- Born: September 23, 1929 Tashkent, Uzbek SSR, Soviet Union
- Died: December 22, 2013 (aged 84) Moscow, Russia
- Scientific career
- Fields: Archaeology

= Viktor Sarianidi =

Soviet and Russian archaeologist (1929–2013)

Viktor Ivanovich Sarianidi or Victor Sarigiannides (Ви́ктор Ива́нович Сариани́ди; Βίκτωρ Σαρηγιαννίδης; September 23, 1929 – December 22, 2013) was a Soviet archaeologist. He discovered the remains of a Bronze Age culture in the Karakum Desert in 1976. The culture came to be known as the Bactria-Margiana Archaeological Complex.

==Biography==

Viktor Sarianidi was born on September 23, 1929, in Tashkent in a family of Pontic Greek descent. His parents, Ioannis and Athena Sarianidi had immigrated there from Yalta in the 1920s.

Sarianidi graduated from the Central Asian State University in 1952. He then obtained a master's degree in 1961 from the Institute of Archaeology of the Soviet Academy of Sciences in Moscow. His doctoral dissertation, titled Afghanistan in the Bronze and Iron Ages, came out in 1975.

Sarianidi joined the staff of the Institute of Archaeological, where he remained throughout his career.

In 1996, he moved to Greece.

Sarianidi died in the night of December 22, 2013 in Moscow.

==Career==
While still a student, in 1949, Sarianidi began to work at archaeological sites in Turkmenistan under the supervision of Mikhail Masson. Following his graduation from the Central Asian State University in 1952, he joined the Historical Museum in Samarkand, where he worked for two years.

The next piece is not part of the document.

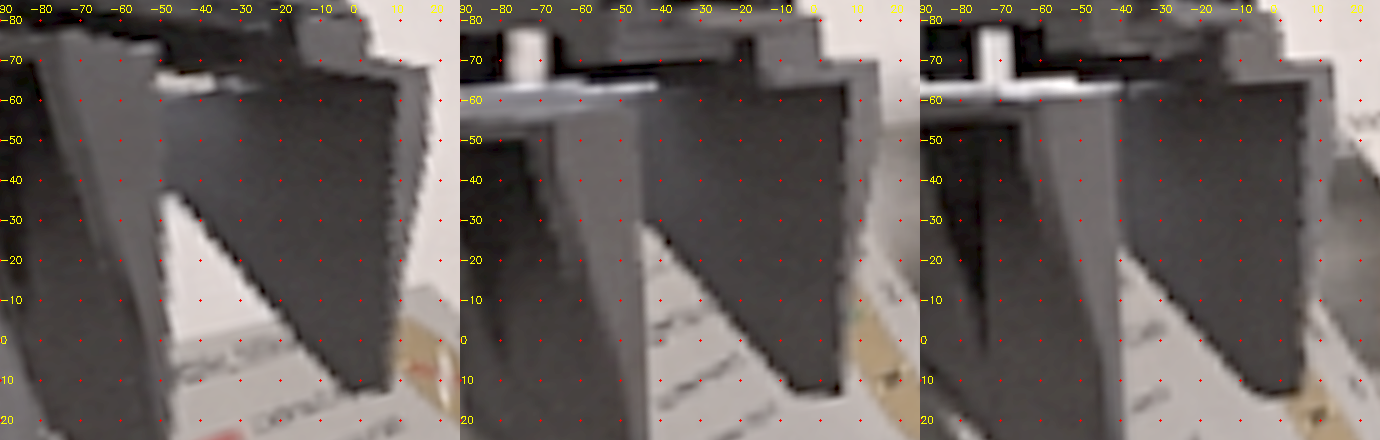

Sarianidi participated in excavations of monuments of Tahirbey, Yaz Depe (1955-1956), Togolok (1970s). From 1974, he supervised excavations that led to the uncovering of the culture of Margiana (or Margush), and the discovery in 1990 of over 200 settlements dating to the Bronze Age and early Iron Age. Chief amongst these was the capital city Gonur Tepe, which was founded at the end of the third millennium BCE, lasting till around 1600 BCE. The city had a central palace protected by fortified walls with rectangular towers. Outside these walls, on the eastern side, was discovered the earliest known Fire temple, "predating Zoroaster [1000 BC] by at least fifteen hundred years but linked with what would become the rituals of his faith". Sacrificial temples had been set up along the southern and western faces of the walls. The temples were surrounded by a second series of reinforced monumental walls. In the south, two pools (one measuring 100 by 60 metres) were discovered, based on which it was speculated that the population of Gonur worshipped water. The discoveries of Margush and Gonurdepe caused Sarianidi to argue "that they proved[d] that the Amu Darya (Oxus River) valley in Central Asia constitutes a fourth point of origin of urban civilization, along with the Nile, Indus, and Tigris-Euphrates valleys."

In 1978, Sarianidi discovered six undisturbed tombs at Tillya Tepe, dating to the 1st century BC. The deceased were richly equipped with gold, the so-called Bactrian Gold.

In 1996, a great necropolis was discovered 350 metres to the west of Gonur. Excavations there continued over the next ten years, and uncovered nearly 3000 graves.

==Public image==
Sarianidi, though not liked by everyone due to his bluff personality, is widely considered to be a legend in archeology circles. He sported a luxuriant walrus moustache and, in later years, a shock of white hair. Sarianidi was at home and at his best in the vast expanses of inhospitable Central Asian desert where he could be found barefoot and gesticulating with his cane. He lived an uncomfortable life which, besides excavating, was spent trying to stay alive and secure a supply of vodka.

==Awards and recognition==
- Gold cross of Order of Honour of Greece.
- Honorary citizenship of Turkmenistan, 2000.
- Makhtumkuli International Prize, Turkmenistan, 2001.
- Jamal ad-Din al-Afghani prize, the highest cultural honour of Afghanistan.